A hospital engineer keeps a chaotic workplace functioning in Clear’s debut novel.
Phil Stewart is the chief engineer at a hospital that seems to be falling apart. There are plumbing issues, mysterious power outages, and skyrocketing renovation costs, among other issues. Phil solves a series of problems, often fighting against the opposition of the nursing staff. He also has an ailing mother who lives far away, so he moves her to a nursing home closer to his house so he can better see to her care.

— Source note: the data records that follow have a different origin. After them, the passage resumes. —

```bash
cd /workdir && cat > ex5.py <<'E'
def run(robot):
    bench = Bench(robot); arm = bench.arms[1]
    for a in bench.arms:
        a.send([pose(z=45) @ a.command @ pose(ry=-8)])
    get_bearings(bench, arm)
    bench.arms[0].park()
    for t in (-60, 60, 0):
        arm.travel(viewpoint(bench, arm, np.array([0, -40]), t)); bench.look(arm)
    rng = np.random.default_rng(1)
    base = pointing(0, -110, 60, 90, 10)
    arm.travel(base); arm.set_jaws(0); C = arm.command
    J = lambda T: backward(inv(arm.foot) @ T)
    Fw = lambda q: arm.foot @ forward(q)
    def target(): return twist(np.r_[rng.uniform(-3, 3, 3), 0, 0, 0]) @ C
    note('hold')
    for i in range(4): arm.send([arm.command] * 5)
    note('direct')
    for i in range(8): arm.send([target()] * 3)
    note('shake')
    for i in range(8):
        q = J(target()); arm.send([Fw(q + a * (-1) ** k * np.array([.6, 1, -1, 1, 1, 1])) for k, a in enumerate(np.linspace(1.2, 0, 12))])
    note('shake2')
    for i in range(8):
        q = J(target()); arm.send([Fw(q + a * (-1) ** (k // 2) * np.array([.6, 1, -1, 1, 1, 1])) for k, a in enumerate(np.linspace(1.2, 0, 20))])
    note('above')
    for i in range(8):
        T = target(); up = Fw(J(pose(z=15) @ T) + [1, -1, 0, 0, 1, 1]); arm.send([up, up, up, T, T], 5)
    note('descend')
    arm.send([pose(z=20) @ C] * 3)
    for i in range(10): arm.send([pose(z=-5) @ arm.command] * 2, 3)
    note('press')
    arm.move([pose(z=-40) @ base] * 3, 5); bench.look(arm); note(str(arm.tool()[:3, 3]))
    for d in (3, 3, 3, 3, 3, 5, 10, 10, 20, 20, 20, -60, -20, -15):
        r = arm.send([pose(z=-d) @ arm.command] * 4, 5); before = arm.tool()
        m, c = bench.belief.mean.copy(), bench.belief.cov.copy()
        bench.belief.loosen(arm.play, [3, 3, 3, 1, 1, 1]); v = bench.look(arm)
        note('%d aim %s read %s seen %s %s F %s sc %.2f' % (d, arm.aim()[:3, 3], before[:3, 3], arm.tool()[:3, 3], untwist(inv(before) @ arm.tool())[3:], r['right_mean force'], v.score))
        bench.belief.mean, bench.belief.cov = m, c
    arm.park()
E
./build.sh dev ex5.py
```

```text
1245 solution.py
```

A new administrator shakes things up at the hospital, and Phil’s biggest source of anguish are the policies of the corporation that owns the facility, which often contradict what’s best for the patients. The hospital also gets hit with Covid-19, and Phil has to deal with an aging workforce at risk and his suspicion that some of the staff don’t know how to operate the equipment he’s responsible for maintaining. He starts to believe that the technology that’s made the staff’s lives easier is also making them less competent, because machines are doing most of their work for them. When Phil’s mother is admitted to a different hospital, he finds it hard to trust those caring for her. As the novel progresses, there are several scenes of long administrative meetings that bog down the proceedings with excessive detail that may not be of much interest to readers who aren’t hospital administrators themselves; for example, there are several scenes just about upgrading hardware in the mental health unit. That said, the sections in which Phil works out solutions to the issues that face him are often engaging. The fact that these moments sit side by side with scenes detailing administrative conferences about body wipes and parking spaces, however, makes the book read more like a hospital-engineering troubleshooting manual than a novel, at times.
A sometimes-intriguing but longwinded look at day-to-day hospital life.